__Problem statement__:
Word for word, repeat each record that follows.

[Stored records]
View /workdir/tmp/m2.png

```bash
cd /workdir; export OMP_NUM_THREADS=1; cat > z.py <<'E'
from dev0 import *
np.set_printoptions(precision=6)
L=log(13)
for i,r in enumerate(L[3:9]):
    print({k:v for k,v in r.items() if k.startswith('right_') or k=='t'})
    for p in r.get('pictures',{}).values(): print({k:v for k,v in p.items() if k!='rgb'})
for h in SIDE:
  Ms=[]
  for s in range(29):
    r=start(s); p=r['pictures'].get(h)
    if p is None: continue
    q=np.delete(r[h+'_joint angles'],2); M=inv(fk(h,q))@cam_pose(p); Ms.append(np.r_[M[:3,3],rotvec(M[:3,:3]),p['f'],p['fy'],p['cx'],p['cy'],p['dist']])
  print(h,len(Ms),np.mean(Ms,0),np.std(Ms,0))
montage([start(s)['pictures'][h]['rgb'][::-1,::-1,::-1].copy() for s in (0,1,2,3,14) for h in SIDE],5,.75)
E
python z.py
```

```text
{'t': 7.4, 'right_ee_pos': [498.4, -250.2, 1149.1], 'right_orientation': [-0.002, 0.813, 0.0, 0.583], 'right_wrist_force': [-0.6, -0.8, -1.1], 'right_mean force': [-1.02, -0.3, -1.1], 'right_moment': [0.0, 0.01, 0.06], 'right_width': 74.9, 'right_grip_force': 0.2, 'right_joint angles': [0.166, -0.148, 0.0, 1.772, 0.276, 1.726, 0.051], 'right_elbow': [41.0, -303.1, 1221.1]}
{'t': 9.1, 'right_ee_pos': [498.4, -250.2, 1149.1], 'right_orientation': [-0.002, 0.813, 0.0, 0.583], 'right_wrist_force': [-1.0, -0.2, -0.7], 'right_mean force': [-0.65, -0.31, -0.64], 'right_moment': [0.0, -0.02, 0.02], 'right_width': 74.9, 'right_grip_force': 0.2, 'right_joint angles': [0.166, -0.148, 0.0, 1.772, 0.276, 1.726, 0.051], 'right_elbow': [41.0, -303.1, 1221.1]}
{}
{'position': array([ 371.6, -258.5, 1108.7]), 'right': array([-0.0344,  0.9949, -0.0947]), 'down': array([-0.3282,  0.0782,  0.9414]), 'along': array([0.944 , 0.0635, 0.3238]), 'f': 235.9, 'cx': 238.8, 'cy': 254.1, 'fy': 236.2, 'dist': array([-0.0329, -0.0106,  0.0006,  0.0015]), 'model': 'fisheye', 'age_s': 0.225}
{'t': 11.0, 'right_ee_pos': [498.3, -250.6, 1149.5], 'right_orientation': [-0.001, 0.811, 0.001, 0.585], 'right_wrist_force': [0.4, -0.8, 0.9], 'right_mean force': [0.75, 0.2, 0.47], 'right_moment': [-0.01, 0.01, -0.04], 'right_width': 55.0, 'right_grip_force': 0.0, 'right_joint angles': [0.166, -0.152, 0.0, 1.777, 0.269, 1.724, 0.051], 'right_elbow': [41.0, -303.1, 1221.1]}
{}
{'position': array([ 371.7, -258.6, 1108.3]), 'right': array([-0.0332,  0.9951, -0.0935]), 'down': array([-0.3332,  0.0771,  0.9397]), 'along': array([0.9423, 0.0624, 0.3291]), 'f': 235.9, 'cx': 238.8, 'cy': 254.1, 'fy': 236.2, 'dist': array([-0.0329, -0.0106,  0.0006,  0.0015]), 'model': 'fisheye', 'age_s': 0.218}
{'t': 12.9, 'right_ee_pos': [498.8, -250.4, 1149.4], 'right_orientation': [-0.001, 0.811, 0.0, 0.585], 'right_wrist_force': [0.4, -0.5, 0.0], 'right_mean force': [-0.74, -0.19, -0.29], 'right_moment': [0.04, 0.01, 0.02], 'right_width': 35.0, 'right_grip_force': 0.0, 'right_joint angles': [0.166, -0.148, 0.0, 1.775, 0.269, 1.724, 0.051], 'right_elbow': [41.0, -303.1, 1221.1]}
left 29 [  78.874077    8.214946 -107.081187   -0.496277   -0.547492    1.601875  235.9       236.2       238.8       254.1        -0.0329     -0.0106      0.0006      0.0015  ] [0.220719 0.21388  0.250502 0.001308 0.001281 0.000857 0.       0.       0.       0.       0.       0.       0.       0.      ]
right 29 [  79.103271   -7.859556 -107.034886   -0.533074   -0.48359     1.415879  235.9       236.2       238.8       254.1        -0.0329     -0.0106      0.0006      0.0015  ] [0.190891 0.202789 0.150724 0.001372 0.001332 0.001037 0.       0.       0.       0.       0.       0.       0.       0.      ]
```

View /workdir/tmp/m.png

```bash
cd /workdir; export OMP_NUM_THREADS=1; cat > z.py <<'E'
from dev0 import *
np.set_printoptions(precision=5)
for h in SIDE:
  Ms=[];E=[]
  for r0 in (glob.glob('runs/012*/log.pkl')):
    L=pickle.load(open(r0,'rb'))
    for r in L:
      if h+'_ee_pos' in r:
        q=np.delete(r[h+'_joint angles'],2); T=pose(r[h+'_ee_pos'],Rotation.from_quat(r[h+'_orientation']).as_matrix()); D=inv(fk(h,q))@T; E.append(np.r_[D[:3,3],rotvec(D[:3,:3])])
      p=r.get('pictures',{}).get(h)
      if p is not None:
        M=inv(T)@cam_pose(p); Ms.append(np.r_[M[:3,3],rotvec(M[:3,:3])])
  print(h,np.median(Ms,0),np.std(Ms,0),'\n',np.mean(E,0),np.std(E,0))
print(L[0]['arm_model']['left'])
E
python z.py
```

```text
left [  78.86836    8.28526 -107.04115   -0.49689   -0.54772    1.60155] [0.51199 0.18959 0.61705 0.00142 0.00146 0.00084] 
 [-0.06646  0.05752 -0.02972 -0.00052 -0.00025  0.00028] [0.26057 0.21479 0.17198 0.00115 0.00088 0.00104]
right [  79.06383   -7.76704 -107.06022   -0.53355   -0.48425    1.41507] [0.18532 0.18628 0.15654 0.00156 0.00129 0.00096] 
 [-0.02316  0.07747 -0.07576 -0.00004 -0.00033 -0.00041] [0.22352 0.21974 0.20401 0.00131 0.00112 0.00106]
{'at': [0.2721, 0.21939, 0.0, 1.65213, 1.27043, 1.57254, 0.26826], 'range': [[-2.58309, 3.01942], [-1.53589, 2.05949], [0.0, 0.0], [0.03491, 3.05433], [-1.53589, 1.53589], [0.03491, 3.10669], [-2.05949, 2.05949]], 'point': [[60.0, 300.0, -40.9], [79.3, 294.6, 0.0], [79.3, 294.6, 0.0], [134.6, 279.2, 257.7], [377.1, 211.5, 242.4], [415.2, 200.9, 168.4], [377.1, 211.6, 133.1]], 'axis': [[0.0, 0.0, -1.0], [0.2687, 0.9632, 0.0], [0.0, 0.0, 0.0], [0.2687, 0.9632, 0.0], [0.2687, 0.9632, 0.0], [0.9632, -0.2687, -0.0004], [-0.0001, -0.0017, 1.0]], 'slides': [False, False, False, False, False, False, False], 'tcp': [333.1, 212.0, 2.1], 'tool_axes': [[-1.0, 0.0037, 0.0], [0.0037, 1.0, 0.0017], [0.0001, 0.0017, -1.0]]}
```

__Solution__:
View /workdir/tmp/m2.png

```bash
cd /workdir; export OMP_NUM_THREADS=1; cat > z.py <<'E'
from dev0 import *
np.set_printoptions(precision=6)
L=log(13)
for i,r in enumerate(L[3:9]):
    print({k:v for k,v in r.items() if k.startswith('right_') or k=='t'})
    for p in r.get('pictures',{}).values(): print({k:v for k,v in p.items() if k!='rgb'})
for h in SIDE:
  Ms=[]
  for s in range(29):
    r=start(s); p=r['pictures'].get(h)
    if p is None: continue
    q=np.delete(r[h+'_joint angles'],2); M=inv(fk(h,q))@cam_pose(p); Ms.append(np.r_[M[:3,3],rotvec(M[:3,:3]),p['f'],p['fy'],p['cx'],p['cy'],p['dist']])
  print(h,len(Ms),np.mean(Ms,0),np.std(Ms,0))
montage([start(s)['pictures'][h]['rgb'][::-1,::-1,::-1].copy() for s in (0,1,2,3,14) for h in SIDE],5,.75)
E
python z.py
```

```text
{'t': 7.4, 'right_ee_pos': [498.4, -250.2, 1149.1], 'right_orientation': [-0.002, 0.813, 0.0, 0.583], 'right_wrist_force': [-0.6, -0.8, -1.1], 'right_mean force': [-1.02, -0.3, -1.1], 'right_moment': [0.0, 0.01, 0.06], 'right_width': 74.9, 'right_grip_force': 0.2, 'right_joint angles': [0.166, -0.148, 0.0, 1.772, 0.276, 1.726, 0.051], 'right_elbow': [41.0, -303.1, 1221.1]}
{'t': 9.1, 'right_ee_pos': [498.4, -250.2, 1149.1], 'right_orientation': [-0.002, 0.813, 0.0, 0.583], 'right_wrist_force': [-1.0, -0.2, -0.7], 'right_mean force': [-0.65, -0.31, -0.64], 'right_moment': [0.0, -0.02, 0.02], 'right_width': 74.9, 'right_grip_force': 0.2, 'right_joint angles': [0.166, -0.148, 0.0, 1.772, 0.276, 1.726, 0.051], 'right_elbow': [41.0, -303.1, 1221.1]}
{}
{'position': array([ 371.6, -258.5, 1108.7]), 'right': array([-0.0344,  0.9949, -0.0947]), 'down': array([-0.3282,  0.0782,  0.9414]), 'along': array([0.944 , 0.0635, 0.3238]), 'f': 235.9, 'cx': 238.8, 'cy': 254.1, 'fy': 236.2, 'dist': array([-0.0329, -0.0106,  0.0006,  0.0015]), 'model': 'fisheye', 'age_s': 0.225}
{'t': 11.0, 'right_ee_pos': [498.3, -250.6, 1149.5], 'right_orientation': [-0.001, 0.811, 0.001, 0.585], 'right_wrist_force': [0.4, -0.8, 0.9], 'right_mean force': [0.75, 0.2, 0.47], 'right_moment': [-0.01, 0.01, -0.04], 'right_width': 55.0, 'right_grip_force': 0.0, 'right_joint angles': [0.166, -0.152, 0.0, 1.777, 0.269, 1.724, 0.051], 'right_elbow': [41.0, -303.1, 1221.1]}
{}
{'position': array([ 371.7, -258.6, 1108.3]), 'right': array([-0.0332,  0.9951, -0.0935]), 'down': array([-0.3332,  0.0771,  0.9397]), 'along': array([0.9423, 0.0624, 0.3291]), 'f': 235.9, 'cx': 238.8, 'cy': 254.1, 'fy': 236.2, 'dist': array([-0.0329, -0.0106,  0.0006,  0.0015]), 'model': 'fisheye', 'age_s': 0.218}
{'t': 12.9, 'right_ee_pos': [498.8, -250.4, 1149.4], 'right_orientation': [-0.001, 0.811, 0.0, 0.585], 'right_wrist_force': [0.4, -0.5, 0.0], 'right_mean force': [-0.74, -0.19, -0.29], 'right_moment': [0.04, 0.01, 0.02], 'right_width': 35.0, 'right_grip_force': 0.0, 'right_joint angles': [0.166, -0.148, 0.0, 1.775, 0.269, 1.724, 0.051], 'right_elbow': [41.0, -303.1, 1221.1]}
left 29 [  78.874077    8.214946 -107.081187   -0.496277   -0.547492    1.601875  235.9       236.2       238.8       254.1        -0.0329     -0.0106      0.0006      0.0015  ] [0.220719 0.21388  0.250502 0.001308 0.001281 0.000857 0.       0.       0.       0.       0.       0.       0.       0.      ]
right 29 [  79.103271   -7.859556 -107.034886   -0.533074   -0.48359     1.415879  235.9       236.2       238.8       254.1        -0.0329     -0.0106      0.0006      0.0015  ] [0.190891 0.202789 0.150724 0.001372 0.001332 0.001037 0.       0.       0.       0.       0.       0.       0.       0.      ]
```

View /workdir/tmp/m.png

```bash
cd /workdir; export OMP_NUM_THREADS=1; cat > z.py <<'E'
from dev0 import *
np.set_printoptions(precision=5)
for h in SIDE:
  Ms=[];E=[]
  for r0 in (glob.glob('runs/012*/log.pkl')):
    L=pickle.load(open(r0,'rb'))
    for r in L:
      if h+'_ee_pos' in r:
        q=np.delete(r[h+'_joint angles'],2); T=pose(r[h+'_ee_pos'],Rotation.from_quat(r[h+'_orientation']).as_matrix()); D=inv(fk(h,q))@T; E.append(np.r_[D[:3,3],rotvec(D[:3,:3])])
      p=r.get('pictures',{}).get(h)
      if p is not None:
        M=inv(T)@cam_pose(p); Ms.append(np.r_[M[:3,3],rotvec(M[:3,:3])])
  print(h,np.median(Ms,0),np.std(Ms,0),'\n',np.mean(E,0),np.std(E,0))
print(L[0]['arm_model']['left'])
E
python z.py
```

```text
left [  78.86836    8.28526 -107.04115   -0.49689   -0.54772    1.60155] [0.51199 0.18959 0.61705 0.00142 0.00146 0.00084] 
 [-0.06646  0.05752 -0.02972 -0.00052 -0.00025  0.00028] [0.26057 0.21479 0.17198 0.00115 0.00088 0.00104]
right [  79.06383   -7.76704 -107.06022   -0.53355   -0.48425    1.41507] [0.18532 0.18628 0.15654 0.00156 0.00129 0.00096] 
 [-0.02316  0.07747 -0.07576 -0.00004 -0.00033 -0.00041] [0.22352 0.21974 0.20401 0.00131 0.00112 0.00106]
{'at': [0.2721, 0.21939, 0.0, 1.65213, 1.27043, 1.57254, 0.26826], 'range': [[-2.58309, 3.01942], [-1.53589, 2.05949], [0.0, 0.0], [0.03491, 3.05433], [-1.53589, 1.53589], [0.03491, 3.10669], [-2.05949, 2.05949]], 'point': [[60.0, 300.0, -40.9], [79.3, 294.6, 0.0], [79.3, 294.6, 0.0], [134.6, 279.2, 257.7], [377.1, 211.5, 242.4], [415.2, 200.9, 168.4], [377.1, 211.6, 133.1]], 'axis': [[0.0, 0.0, -1.0], [0.2687, 0.9632, 0.0], [0.0, 0.0, 0.0], [0.2687, 0.9632, 0.0], [0.2687, 0.9632, 0.0], [0.9632, -0.2687, -0.0004], [-0.0001, -0.0017, 1.0]], 'slides': [False, False, False, False, False, False, False], 'tcp': [333.1, 212.0, 2.1], 'tool_axes': [[-1.0, 0.0037, 0.0], [0.0037, 1.0, 0.0017], [0.0001, 0.0017, -1.0]]}
```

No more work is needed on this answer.